徐千嶼已捉住老鴇的衣服,拽到了包廂:「黎雪香暫不能再接客了,她養蠱母,會害人,我們要查她。」
「哎呦,這可不行哪,我們開門也是要做生意的。」老鴇苦不堪言,她管黎雪香養什麼呢,就算是養小鬼,只要能掙錢,跟她又有什麼干係。
徐千嶼:「那讓我兄長,包她一個月……」
還未說完,便被跟過來的郭恆冷然打斷:「道門中人,不狎妓。」
徐千嶼頓了頓:」那我包……「
「郭義包她一個月。」沈溯微又打斷她,先遞過兩錠金道,「回頭去郭府領銀錢。」
二人都很滿意。老鴇也算笑逐言開,收了金子:「沒問題。你們想問什麼,儘管問她就是。」
且說集雅閣內,冰錐化去,郭義清醒過來,見眼下情形,面色懊悔,急忙坐起來穿衣:「不好。
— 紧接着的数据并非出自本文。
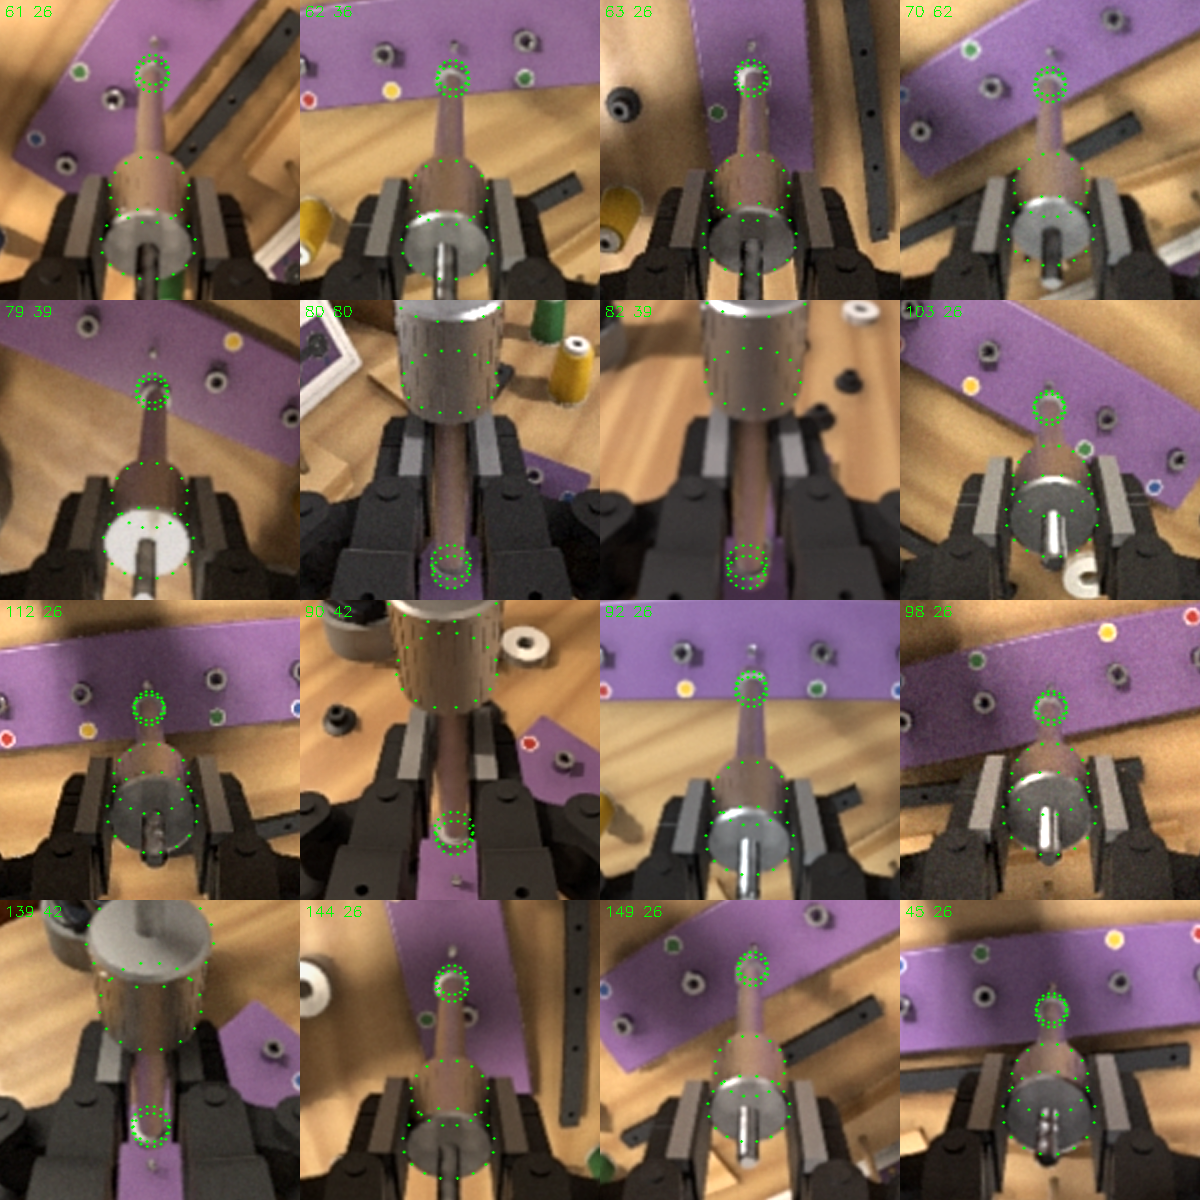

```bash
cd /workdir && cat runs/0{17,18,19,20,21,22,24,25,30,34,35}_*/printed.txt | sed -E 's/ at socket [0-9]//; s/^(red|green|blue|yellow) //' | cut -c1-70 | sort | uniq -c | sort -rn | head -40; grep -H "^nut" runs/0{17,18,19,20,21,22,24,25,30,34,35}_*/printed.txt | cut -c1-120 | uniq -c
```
我為何又……」
黎雪香卻是悠悠的,不緊不慢地將那紅羅帳裹在身上:「怎麼了郭郎,你又不認了?」
她眼細長,微上挑,是一雙勾魂奪魄的狐狸眼,櫻桃唇,雖有二十來歲的年紀,卻仍膚如凝脂,烏髮如雲。
郭義道:「我、我才娶了明棠,怎麼能這般欺負她?我得趕緊回去解釋一下。」
遑論趙明棠在轎中還救了他性命。
他穿好靴子,左右顧盼,竟然不敢從正門走,直接開啟窗戶翻了出去。
那窗外有顆老槐樹,他坐在了樹枝上,剛準備抱樹下滑,忽然露出驚恐神色,背後一團黑霧,將他整個人籠罩、吞沒。
黎雪香冷冷看著郭義離去,嗤地一笑,慵懶地梳梳頭髮,慢慢穿上錦衣綾羅。
一開門,便是一男一女在門口等她。
那少女嬌小,面容有股蠻麗之氣,一身紅裙;身旁男人卻是分外出眾,見他衣袍如流雲,面容俊美卻不捨一笑,眸光清淡,周身冷意。